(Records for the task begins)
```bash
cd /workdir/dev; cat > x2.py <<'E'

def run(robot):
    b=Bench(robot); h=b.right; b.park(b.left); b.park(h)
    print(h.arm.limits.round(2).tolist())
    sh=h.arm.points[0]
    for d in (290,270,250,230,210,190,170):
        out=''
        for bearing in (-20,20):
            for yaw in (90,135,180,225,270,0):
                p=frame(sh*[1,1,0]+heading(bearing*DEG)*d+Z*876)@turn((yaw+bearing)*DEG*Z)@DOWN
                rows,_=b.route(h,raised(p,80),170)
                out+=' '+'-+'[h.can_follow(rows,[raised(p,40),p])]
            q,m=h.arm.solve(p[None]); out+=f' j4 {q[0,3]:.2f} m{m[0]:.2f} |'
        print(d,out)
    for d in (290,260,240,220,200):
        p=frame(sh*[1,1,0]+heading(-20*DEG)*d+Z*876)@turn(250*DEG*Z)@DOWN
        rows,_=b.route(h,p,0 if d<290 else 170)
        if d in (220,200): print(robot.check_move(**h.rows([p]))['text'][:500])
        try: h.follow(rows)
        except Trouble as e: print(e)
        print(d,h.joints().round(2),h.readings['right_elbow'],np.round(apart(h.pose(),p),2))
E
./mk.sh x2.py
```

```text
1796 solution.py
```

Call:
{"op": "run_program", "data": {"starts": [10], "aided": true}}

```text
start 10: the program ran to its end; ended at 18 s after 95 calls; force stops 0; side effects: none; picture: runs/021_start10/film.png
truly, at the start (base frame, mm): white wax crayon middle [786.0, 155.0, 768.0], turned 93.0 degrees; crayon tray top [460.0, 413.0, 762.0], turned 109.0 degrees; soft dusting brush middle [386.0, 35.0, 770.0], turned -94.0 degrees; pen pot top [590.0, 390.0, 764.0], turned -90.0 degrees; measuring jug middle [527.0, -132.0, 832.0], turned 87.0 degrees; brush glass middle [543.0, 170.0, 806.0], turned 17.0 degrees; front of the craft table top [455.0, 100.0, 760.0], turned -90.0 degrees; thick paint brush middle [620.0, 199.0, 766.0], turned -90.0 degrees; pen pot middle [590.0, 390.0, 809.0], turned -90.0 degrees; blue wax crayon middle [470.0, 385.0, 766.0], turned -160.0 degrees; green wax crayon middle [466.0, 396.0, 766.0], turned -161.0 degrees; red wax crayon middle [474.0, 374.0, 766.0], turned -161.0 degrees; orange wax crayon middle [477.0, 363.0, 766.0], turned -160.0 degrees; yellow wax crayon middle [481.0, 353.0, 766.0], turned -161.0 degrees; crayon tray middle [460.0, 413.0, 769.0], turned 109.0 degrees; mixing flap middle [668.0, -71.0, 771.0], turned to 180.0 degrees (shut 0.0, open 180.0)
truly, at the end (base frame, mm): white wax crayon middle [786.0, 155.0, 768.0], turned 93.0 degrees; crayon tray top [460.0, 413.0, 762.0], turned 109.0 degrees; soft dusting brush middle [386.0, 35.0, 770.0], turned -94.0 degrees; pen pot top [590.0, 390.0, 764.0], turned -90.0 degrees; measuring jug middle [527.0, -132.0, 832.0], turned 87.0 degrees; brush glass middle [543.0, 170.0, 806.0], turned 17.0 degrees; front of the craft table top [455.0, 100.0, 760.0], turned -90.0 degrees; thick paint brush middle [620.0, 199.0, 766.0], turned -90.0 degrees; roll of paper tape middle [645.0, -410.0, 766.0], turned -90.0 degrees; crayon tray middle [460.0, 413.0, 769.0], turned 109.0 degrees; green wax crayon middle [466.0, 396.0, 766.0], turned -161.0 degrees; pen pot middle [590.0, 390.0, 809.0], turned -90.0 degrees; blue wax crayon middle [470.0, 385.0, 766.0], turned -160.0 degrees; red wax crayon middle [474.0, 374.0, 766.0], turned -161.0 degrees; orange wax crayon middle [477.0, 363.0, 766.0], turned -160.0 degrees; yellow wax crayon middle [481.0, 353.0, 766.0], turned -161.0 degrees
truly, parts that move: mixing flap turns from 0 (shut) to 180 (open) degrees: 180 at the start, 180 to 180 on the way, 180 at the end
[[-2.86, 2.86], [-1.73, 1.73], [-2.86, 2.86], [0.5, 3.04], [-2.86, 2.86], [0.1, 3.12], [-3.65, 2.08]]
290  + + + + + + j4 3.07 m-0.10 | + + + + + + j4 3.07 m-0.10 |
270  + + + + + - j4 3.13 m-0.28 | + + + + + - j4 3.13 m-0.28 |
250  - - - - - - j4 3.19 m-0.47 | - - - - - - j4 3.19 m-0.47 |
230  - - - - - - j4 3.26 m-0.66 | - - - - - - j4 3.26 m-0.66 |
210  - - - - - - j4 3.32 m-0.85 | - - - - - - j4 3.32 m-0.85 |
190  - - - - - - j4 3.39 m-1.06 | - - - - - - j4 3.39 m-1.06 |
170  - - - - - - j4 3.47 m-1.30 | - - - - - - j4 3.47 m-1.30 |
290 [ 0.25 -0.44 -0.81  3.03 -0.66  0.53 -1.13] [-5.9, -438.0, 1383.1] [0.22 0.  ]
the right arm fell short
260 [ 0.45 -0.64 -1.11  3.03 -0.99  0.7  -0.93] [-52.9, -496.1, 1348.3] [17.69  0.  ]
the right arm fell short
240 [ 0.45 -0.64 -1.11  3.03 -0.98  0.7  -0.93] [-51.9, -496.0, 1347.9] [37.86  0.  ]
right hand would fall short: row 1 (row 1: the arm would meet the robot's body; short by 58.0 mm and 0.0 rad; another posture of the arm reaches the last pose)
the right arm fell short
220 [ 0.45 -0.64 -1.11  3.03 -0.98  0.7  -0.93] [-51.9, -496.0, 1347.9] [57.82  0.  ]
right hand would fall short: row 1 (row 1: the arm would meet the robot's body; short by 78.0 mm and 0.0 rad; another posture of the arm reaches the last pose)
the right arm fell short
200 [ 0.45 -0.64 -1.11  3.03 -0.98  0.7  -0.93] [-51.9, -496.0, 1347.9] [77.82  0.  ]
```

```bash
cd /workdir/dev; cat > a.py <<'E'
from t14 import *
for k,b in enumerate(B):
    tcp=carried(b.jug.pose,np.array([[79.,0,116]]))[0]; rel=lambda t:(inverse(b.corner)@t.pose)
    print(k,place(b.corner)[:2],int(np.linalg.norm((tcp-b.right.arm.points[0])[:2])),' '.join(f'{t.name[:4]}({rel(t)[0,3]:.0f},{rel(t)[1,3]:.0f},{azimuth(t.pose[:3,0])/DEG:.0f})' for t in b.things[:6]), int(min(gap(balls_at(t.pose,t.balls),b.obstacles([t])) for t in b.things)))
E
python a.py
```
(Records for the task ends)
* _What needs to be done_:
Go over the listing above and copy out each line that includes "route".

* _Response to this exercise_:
                rows,_=b.route(h,raised(p,80),170)
        rows,_=b.route(h,p,0 if d<290 else 170)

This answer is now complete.